It would be beneficial to know what grounds the police had to suspect Ian as something must have drawn suspicion towards him or there may be some undisclosed evidence, such as one of the victims being able to give a description, CCTV evidence or even DNA evidence. As Ian has left DNA on every victim by spitting on them, this is possible and means that there is at least one piece of evidence per victim. However if there was sufficient evidence Ian would most likely have been charged by this stage. As the way Ian carries out his attacks have very unique characteristics if one of the victims could identify him or there was CCTV evidence of him committing one of the crimes then following the Howden rule corroborated evidence could be transferred between the offences, thus if the court deemed that the same person committed all of the attacks, and it could be proved that Ian was responsible for one of them, he could be convicted of them all. Similarly, if it could be proved that the offences were so unique, such as the attacker spitting on the victim, that the same person must have committed them all, and Ian was convicted of one, he could be convicted of them all following Moorov. As previously shown, the incriminating statement made during questioning would be inadmissible and is not a cause of concern for the defence. Conviction for the alleged assault depends on what further evidence the police may have, apart from the potential DNA evidence. If the other attacks are linked and suspicion falls on Ian then he stands a high chance of being convicted for them following Howden and Moorov.
Three types of burden of proof exist; the persuasive burden, the evidential burden and the tactical burden. The persuasive burden is the most important and is attached to a particular party by law, never moves and is required to satisfy the court on a particular issue. The evidential burden is on the party producing evidence in order to allow the court to consider it and the tactical burden is the only burden that can shift during the course of a case and can shift to the accused after the crown presents a prima facie case. An example of the tactical burden shifting can be seen in Fox v Patterson where the accused was found in recent possession of stolen goods. The general rule in criminal cases is that the persuasive and evidential burdens fall on the crown, with the exceptions being special defences and statutory exceptions. This is due to the presumption of innocence of the accused as stated in Mackenzie v HMA.
As the burden of proof falls on the crown, in order to obtain a criminal conviction the crown must lead sufficient evidence to show that the crime libelled was committed, and that it was committed by the accused, known as the Facta probanda. This must be supported by two pieces of corroborated evidence from independent sources as shown in Morton v HMA, one piece of evidence will not be enough. As seen in Fox v HMA the pieces of evidence must confirm or support each other, if they conflict with each other then the corroboration rule is not satisfied. The crown does not have to corroborate each part of the libel as long as the main parts, or parts in issue can be corroborated, and example of this can be seen in Campbell v Vannet where one part of an assault was corroborated by two witnesses and the other part of the assault corroborated only by one.

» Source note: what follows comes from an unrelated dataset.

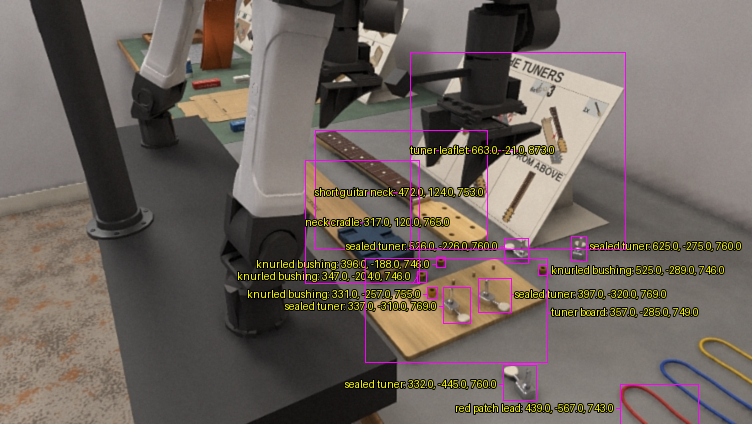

There are however exceptions to the corroboration rule. A special knowledge confession is a confession where inside knowledge of the crime is shown and the only reasonable excuse for confessor having that knowledge is that he committed the crime. A special knowledge confession is considered to be self corroborating and does not require further corroboration. An example of a special knowledge confession can be seen in Woodland v Hamilton.
In Howden v HMA the accused was charged with committing two robberies, one of a building society and one of a bank. The employees of the building society were able to positively identify the accused by the bank employees were not able to do so. As their were several similarities between the person who robbed the bank and the person who robbed the building society the court held that if the jury could satisfy itself beyond all reasonable doubt that the offences were committed by the same person, and it could be proved that Howden committed one of them, then he could be convicted of both offences.
Similarly in Moorov v HMA the accused was charged with 21 assaults which included indecent assaults which took place mainly over a three year period on female employees. It was held that one piece of evidence from one charge can corroborate another piece of evidence on another charge, and vice versa, on the same indictment providing there are sufficient similarities between the offences, and they are connected by time, character and circumstance, enough to make the court believe that the offences must have been committed by the same person. The evidence of a greater charge can corroborate a lesser charge, but not vice versa. The difference between Moorov and Howden is that the Moorov rule relates to similarities between the offences, where the Howden rule relates to similarities between the offender.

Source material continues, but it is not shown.